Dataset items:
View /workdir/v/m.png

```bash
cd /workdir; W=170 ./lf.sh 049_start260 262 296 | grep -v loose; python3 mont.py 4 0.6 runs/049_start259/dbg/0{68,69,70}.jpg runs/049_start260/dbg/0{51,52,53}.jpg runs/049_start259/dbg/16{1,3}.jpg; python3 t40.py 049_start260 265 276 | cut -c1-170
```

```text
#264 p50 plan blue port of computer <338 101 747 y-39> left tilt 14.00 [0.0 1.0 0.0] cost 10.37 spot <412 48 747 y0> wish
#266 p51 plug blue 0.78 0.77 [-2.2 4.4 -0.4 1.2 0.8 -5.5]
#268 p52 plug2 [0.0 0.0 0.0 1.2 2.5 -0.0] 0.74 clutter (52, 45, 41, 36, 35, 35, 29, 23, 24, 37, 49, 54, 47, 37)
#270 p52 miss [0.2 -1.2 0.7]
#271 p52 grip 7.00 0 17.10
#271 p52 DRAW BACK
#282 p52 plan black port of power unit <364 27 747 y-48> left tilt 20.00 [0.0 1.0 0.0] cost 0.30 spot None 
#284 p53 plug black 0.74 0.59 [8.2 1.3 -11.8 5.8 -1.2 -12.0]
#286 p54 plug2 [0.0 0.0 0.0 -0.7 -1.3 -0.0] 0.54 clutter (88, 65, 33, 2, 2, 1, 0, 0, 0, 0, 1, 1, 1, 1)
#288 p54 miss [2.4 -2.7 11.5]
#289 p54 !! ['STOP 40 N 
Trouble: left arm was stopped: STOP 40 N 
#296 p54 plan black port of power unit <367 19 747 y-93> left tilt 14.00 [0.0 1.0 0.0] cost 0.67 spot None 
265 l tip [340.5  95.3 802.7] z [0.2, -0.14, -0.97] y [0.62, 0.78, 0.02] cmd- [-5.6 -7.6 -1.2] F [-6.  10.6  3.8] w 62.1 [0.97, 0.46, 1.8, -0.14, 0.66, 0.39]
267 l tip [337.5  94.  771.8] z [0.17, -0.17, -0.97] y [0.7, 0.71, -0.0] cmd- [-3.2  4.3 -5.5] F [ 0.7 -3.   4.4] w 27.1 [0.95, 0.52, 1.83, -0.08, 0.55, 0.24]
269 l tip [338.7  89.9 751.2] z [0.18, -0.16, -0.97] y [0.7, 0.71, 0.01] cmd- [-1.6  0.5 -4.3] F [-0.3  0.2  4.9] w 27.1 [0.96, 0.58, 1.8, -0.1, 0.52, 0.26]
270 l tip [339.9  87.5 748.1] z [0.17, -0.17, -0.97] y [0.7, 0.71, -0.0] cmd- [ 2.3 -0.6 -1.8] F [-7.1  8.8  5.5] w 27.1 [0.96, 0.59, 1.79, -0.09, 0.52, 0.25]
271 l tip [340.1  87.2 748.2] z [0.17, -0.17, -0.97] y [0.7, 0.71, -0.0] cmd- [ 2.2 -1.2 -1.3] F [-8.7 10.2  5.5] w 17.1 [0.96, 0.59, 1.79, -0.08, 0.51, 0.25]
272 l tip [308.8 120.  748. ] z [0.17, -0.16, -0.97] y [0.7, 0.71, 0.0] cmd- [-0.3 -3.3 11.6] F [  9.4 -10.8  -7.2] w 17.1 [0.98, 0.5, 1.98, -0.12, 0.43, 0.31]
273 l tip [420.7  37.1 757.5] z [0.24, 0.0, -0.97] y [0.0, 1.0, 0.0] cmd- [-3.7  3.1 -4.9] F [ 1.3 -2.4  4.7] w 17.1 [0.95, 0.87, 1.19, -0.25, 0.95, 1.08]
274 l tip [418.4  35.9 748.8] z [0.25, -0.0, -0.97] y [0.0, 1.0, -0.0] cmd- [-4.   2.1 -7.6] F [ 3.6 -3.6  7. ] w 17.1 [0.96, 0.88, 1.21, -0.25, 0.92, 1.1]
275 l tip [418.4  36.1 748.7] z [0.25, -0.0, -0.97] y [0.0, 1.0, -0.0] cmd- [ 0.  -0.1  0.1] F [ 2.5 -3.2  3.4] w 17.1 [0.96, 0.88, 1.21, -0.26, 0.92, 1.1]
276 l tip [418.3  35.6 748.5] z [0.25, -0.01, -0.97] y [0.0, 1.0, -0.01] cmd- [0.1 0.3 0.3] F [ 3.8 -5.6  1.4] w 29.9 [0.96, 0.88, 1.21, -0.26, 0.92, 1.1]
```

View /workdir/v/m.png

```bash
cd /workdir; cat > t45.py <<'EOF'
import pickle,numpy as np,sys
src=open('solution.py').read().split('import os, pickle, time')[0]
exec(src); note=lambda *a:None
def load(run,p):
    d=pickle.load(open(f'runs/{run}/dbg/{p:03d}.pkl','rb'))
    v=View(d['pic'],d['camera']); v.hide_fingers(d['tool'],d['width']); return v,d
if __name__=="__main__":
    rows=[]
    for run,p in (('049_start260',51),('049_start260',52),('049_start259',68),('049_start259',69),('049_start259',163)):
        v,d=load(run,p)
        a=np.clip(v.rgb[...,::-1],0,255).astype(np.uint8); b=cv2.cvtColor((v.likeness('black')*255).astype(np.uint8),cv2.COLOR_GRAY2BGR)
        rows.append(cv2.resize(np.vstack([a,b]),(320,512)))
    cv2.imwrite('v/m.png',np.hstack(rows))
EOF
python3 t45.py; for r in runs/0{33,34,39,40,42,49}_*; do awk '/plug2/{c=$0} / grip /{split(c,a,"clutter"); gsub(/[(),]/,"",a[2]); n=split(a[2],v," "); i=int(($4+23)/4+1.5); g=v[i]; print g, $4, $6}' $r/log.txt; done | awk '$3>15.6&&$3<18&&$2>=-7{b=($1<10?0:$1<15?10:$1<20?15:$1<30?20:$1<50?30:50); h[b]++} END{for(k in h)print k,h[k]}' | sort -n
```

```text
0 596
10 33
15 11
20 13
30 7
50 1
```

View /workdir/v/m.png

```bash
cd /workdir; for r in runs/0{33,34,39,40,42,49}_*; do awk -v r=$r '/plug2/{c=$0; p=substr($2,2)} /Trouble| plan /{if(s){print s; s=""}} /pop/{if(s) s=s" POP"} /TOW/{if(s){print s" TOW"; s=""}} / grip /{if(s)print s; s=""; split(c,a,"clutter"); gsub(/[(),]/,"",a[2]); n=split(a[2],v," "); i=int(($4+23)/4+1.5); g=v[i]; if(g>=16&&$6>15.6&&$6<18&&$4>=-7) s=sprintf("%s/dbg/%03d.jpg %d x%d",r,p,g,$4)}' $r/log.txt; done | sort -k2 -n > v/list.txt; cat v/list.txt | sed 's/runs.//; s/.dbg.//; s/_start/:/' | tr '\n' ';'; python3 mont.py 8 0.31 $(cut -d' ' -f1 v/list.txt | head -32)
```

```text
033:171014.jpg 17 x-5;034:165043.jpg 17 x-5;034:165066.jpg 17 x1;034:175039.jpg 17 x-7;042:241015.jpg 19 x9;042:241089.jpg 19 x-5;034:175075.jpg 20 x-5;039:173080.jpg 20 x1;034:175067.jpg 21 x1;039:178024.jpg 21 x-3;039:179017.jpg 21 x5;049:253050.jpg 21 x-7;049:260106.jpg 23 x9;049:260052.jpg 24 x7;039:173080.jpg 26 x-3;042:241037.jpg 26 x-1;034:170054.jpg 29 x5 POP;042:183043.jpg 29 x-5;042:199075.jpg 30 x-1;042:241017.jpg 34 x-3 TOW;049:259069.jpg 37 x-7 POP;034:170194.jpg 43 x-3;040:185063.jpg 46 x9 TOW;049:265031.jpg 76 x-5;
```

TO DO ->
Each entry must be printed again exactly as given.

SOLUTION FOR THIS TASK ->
View /workdir/v/m.png

```bash
cd /workdir; W=170 ./lf.sh 049_start260 262 296 | grep -v loose; python3 mont.py 4 0.6 runs/049_start259/dbg/0{68,69,70}.jpg runs/049_start260/dbg/0{51,52,53}.jpg runs/049_start259/dbg/16{1,3}.jpg; python3 t40.py 049_start260 265 276 | cut -c1-170
```

```text
#264 p50 plan blue port of computer <338 101 747 y-39> left tilt 14.00 [0.0 1.0 0.0] cost 10.37 spot <412 48 747 y0> wish
#266 p51 plug blue 0.78 0.77 [-2.2 4.4 -0.4 1.2 0.8 -5.5]
#268 p52 plug2 [0.0 0.0 0.0 1.2 2.5 -0.0] 0.74 clutter (52, 45, 41, 36, 35, 35, 29, 23, 24, 37, 49, 54, 47, 37)
#270 p52 miss [0.2 -1.2 0.7]
#271 p52 grip 7.00 0 17.10
#271 p52 DRAW BACK
#282 p52 plan black port of power unit <364 27 747 y-48> left tilt 20.00 [0.0 1.0 0.0] cost 0.30 spot None 
#284 p53 plug black 0.74 0.59 [8.2 1.3 -11.8 5.8 -1.2 -12.0]
#286 p54 plug2 [0.0 0.0 0.0 -0.7 -1.3 -0.0] 0.54 clutter (88, 65, 33, 2, 2, 1, 0, 0, 0, 0, 1, 1, 1, 1)
#288 p54 miss [2.4 -2.7 11.5]
#289 p54 !! ['STOP 40 N 
Trouble: left arm was stopped: STOP 40 N 
#296 p54 plan black port of power unit <367 19 747 y-93> left tilt 14.00 [0.0 1.0 0.0] cost 0.67 spot None 
265 l tip [340.5  95.3 802.7] z [0.2, -0.14, -0.97] y [0.62, 0.78, 0.02] cmd- [-5.6 -7.6 -1.2] F [-6.  10.6  3.8] w 62.1 [0.97, 0.46, 1.8, -0.14, 0.66, 0.39]
267 l tip [337.5  94.  771.8] z [0.17, -0.17, -0.97] y [0.7, 0.71, -0.0] cmd- [-3.2  4.3 -5.5] F [ 0.7 -3.   4.4] w 27.1 [0.95, 0.52, 1.83, -0.08, 0.55, 0.24]
269 l tip [338.7  89.9 751.2] z [0.18, -0.16, -0.97] y [0.7, 0.71, 0.01] cmd- [-1.6  0.5 -4.3] F [-0.3  0.2  4.9] w 27.1 [0.96, 0.58, 1.8, -0.1, 0.52, 0.26]
270 l tip [339.9  87.5 748.1] z [0.17, -0.17, -0.97] y [0.7, 0.71, -0.0] cmd- [ 2.3 -0.6 -1.8] F [-7.1  8.8  5.5] w 27.1 [0.96, 0.59, 1.79, -0.09, 0.52, 0.25]
271 l tip [340.1  87.2 748.2] z [0.17, -0.17, -0.97] y [0.7, 0.71, -0.0] cmd- [ 2.2 -1.2 -1.3] F [-8.7 10.2  5.5] w 17.1 [0.96, 0.59, 1.79, -0.08, 0.51, 0.25]
272 l tip [308.8 120.  748. ] z [0.17, -0.16, -0.97] y [0.7, 0.71, 0.0] cmd- [-0.3 -3.3 11.6] F [  9.4 -10.8  -7.2] w 17.1 [0.98, 0.5, 1.98, -0.12, 0.43, 0.31]
273 l tip [420.7  37.1 757.5] z [0.24, 0.0, -0.97] y [0.0, 1.0, 0.0] cmd- [-3.7  3.1 -4.9] F [ 1.3 -2.4  4.7] w 17.1 [0.95, 0.87, 1.19, -0.25, 0.95, 1.08]
274 l tip [418.4  35.9 748.8] z [0.25, -0.0, -0.97] y [0.0, 1.0, -0.0] cmd- [-4.   2.1 -7.6] F [ 3.6 -3.6  7. ] w 17.1 [0.96, 0.88, 1.21, -0.25, 0.92, 1.1]
275 l tip [418.4  36.1 748.7] z [0.25, -0.0, -0.97] y [0.0, 1.0, -0.0] cmd- [ 0.  -0.1  0.1] F [ 2.5 -3.2  3.4] w 17.1 [0.96, 0.88, 1.21, -0.26, 0.92, 1.1]
276 l tip [418.3  35.6 748.5] z [0.25, -0.01, -0.97] y [0.0, 1.0, -0.01] cmd- [0.1 0.3 0.3] F [ 3.8 -5.6  1.4] w 29.9 [0.96, 0.88, 1.21, -0.26, 0.92, 1.1]
```

View /workdir/v/m.png

```bash
cd /workdir; cat > t45.py <<'EOF'
import pickle,numpy as np,sys
src=open('solution.py').read().split('import os, pickle, time')[0]
exec(src); note=lambda *a:None
def load(run,p):
    d=pickle.load(open(f'runs/{run}/dbg/{p:03d}.pkl','rb'))
    v=View(d['pic'],d['camera']); v.hide_fingers(d['tool'],d['width']); return v,d
if __name__=="__main__":
    rows=[]
    for run,p in (('049_start260',51),('049_start260',52),('049_start259',68),('049_start259',69),('049_start259',163)):
        v,d=load(run,p)
        a=np.clip(v.rgb[...,::-1],0,255).astype(np.uint8); b=cv2.cvtColor((v.likeness('black')*255).astype(np.uint8),cv2.COLOR_GRAY2BGR)
        rows.append(cv2.resize(np.vstack([a,b]),(320,512)))
    cv2.imwrite('v/m.png',np.hstack(rows))
EOF
python3 t45.py; for r in runs/0{33,34,39,40,42,49}_*; do awk '/plug2/{c=$0} / grip /{split(c,a,"clutter"); gsub(/[(),]/,"",a[2]); n=split(a[2],v," "); i=int(($4+23)/4+1.5); g=v[i]; print g, $4, $6}' $r/log.txt; done | awk '$3>15.6&&$3<18&&$2>=-7{b=($1<10?0:$1<15?10:$1<20?15:$1<30?20:$1<50?30:50); h[b]++} END{for(k in h)print k,h[k]}' | sort -n
```

```text
0 596
10 33
15 11
20 13
30 7
50 1
```

View /workdir/v/m.png

```bash
cd /workdir; for r in runs/0{33,34,39,40,42,49}_*; do awk -v r=$r '/plug2/{c=$0; p=substr($2,2)} /Trouble| plan /{if(s){print s; s=""}} /pop/{if(s) s=s" POP"} /TOW/{if(s){print s" TOW"; s=""}} / grip /{if(s)print s; s=""; split(c,a,"clutter"); gsub(/[(),]/,"",a[2]); n=split(a[2],v," "); i=int(($4+23)/4+1.5); g=v[i]; if(g>=16&&$6>15.6&&$6<18&&$4>=-7) s=sprintf("%s/dbg/%03d.jpg %d x%d",r,p,g,$4)}' $r/log.txt; done | sort -k2 -n > v/list.txt; cat v/list.txt | sed 's/runs.//; s/.dbg.//; s/_start/:/' | tr '\n' ';'; python3 mont.py 8 0.31 $(cut -d' ' -f1 v/list.txt | head -32)
```

```text
033:171014.jpg 17 x-5;034:165043.jpg 17 x-5;034:165066.jpg 17 x1;034:175039.jpg 17 x-7;042:241015.jpg 19 x9;042:241089.jpg 19 x-5;034:175075.jpg 20 x-5;039:173080.jpg 20 x1;034:175067.jpg 21 x1;039:178024.jpg 21 x-3;039:179017.jpg 21 x5;049:253050.jpg 21 x-7;049:260106.jpg 23 x9;049:260052.jpg 24 x7;039:173080.jpg 26 x-3;042:241037.jpg 26 x-1;034:170054.jpg 29 x5 POP;042:183043.jpg 29 x-5;042:199075.jpg 30 x-1;042:241017.jpg 34 x-3 TOW;049:259069.jpg 37 x-7 POP;034:170194.jpg 43 x-3;040:185063.jpg 46 x9 TOW;049:265031.jpg 76 x-5;
```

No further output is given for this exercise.